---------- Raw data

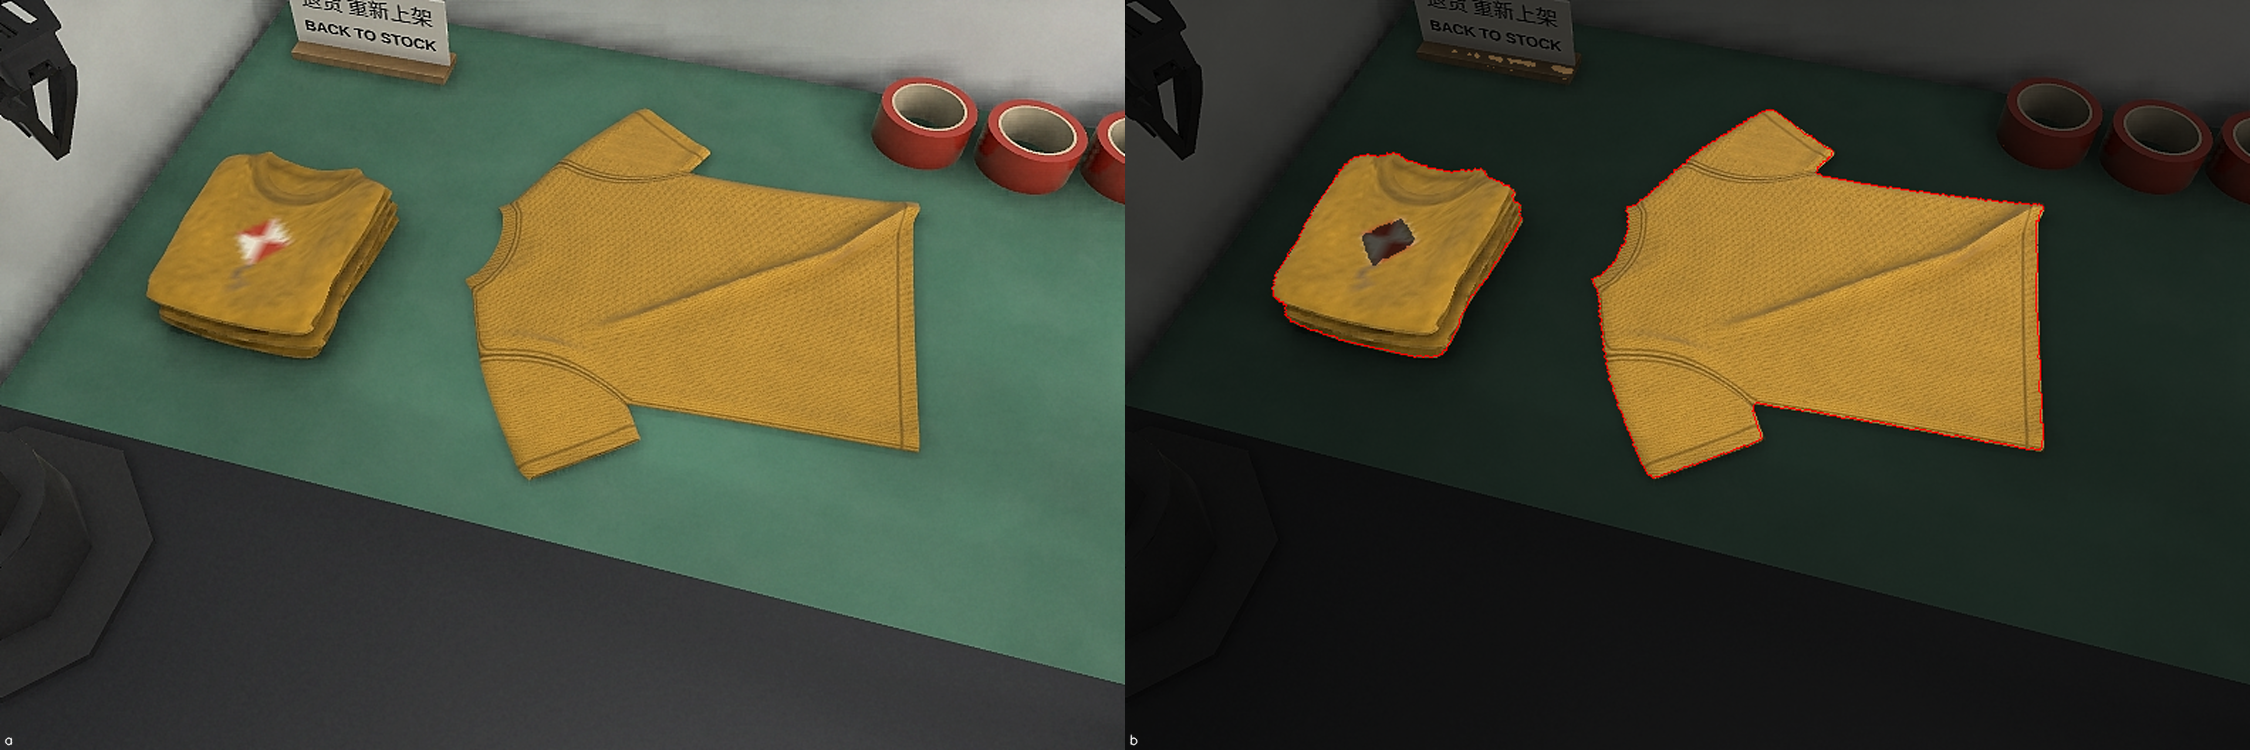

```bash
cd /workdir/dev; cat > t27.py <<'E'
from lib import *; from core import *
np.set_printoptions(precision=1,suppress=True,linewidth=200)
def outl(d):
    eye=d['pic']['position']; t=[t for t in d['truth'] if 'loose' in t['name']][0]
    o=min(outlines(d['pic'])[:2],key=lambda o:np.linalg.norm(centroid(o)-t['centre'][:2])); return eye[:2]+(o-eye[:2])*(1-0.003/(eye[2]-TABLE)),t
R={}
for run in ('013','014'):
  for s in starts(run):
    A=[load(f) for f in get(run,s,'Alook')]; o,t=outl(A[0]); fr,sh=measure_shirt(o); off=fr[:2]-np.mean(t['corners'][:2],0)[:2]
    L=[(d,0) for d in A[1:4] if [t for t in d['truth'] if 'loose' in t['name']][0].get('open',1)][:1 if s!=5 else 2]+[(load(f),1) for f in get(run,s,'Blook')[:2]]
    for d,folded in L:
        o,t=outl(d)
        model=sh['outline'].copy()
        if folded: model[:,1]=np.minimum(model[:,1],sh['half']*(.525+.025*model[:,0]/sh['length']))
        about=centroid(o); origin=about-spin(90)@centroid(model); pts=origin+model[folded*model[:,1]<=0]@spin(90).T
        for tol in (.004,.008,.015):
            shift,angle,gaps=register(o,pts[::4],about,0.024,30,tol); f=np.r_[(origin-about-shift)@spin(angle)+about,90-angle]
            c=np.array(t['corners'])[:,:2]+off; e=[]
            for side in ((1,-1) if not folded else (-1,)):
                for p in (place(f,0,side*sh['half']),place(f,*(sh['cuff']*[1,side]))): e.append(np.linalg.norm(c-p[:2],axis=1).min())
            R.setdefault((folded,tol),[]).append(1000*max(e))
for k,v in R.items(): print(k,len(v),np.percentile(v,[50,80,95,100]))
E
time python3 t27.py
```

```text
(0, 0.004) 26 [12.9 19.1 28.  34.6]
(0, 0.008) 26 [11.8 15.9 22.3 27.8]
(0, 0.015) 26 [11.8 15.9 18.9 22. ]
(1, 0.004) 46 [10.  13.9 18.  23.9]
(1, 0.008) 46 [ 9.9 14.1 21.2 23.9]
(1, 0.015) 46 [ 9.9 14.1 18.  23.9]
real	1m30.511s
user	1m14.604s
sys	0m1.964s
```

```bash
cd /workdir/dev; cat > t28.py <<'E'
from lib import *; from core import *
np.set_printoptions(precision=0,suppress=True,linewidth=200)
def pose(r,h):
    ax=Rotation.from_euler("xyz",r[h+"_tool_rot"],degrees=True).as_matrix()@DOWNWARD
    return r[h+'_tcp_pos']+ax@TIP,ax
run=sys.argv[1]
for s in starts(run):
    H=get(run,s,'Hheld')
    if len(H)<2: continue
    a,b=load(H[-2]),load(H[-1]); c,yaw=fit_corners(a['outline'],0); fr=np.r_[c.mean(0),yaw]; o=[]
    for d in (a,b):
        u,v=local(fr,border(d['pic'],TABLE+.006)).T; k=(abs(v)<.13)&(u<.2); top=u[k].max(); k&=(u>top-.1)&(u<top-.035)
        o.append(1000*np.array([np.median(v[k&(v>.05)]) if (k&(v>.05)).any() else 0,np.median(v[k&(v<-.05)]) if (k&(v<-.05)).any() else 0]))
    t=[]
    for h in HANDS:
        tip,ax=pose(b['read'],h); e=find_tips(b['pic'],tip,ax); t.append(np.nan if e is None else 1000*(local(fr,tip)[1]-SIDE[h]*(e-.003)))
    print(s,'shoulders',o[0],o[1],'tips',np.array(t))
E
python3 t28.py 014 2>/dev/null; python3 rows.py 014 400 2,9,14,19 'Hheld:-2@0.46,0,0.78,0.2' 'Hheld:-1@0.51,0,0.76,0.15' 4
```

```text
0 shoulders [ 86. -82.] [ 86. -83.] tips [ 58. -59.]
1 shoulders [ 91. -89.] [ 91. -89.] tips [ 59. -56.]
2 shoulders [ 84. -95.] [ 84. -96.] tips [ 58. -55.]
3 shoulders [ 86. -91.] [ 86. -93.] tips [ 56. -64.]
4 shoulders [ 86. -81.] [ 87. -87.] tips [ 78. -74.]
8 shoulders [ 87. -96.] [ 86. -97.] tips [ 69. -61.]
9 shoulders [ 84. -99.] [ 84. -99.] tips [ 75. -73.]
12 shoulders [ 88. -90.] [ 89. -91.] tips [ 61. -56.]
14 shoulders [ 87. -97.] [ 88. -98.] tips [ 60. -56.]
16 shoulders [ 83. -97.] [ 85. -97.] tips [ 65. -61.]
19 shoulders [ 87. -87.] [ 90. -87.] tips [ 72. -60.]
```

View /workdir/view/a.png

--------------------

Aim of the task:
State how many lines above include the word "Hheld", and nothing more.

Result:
2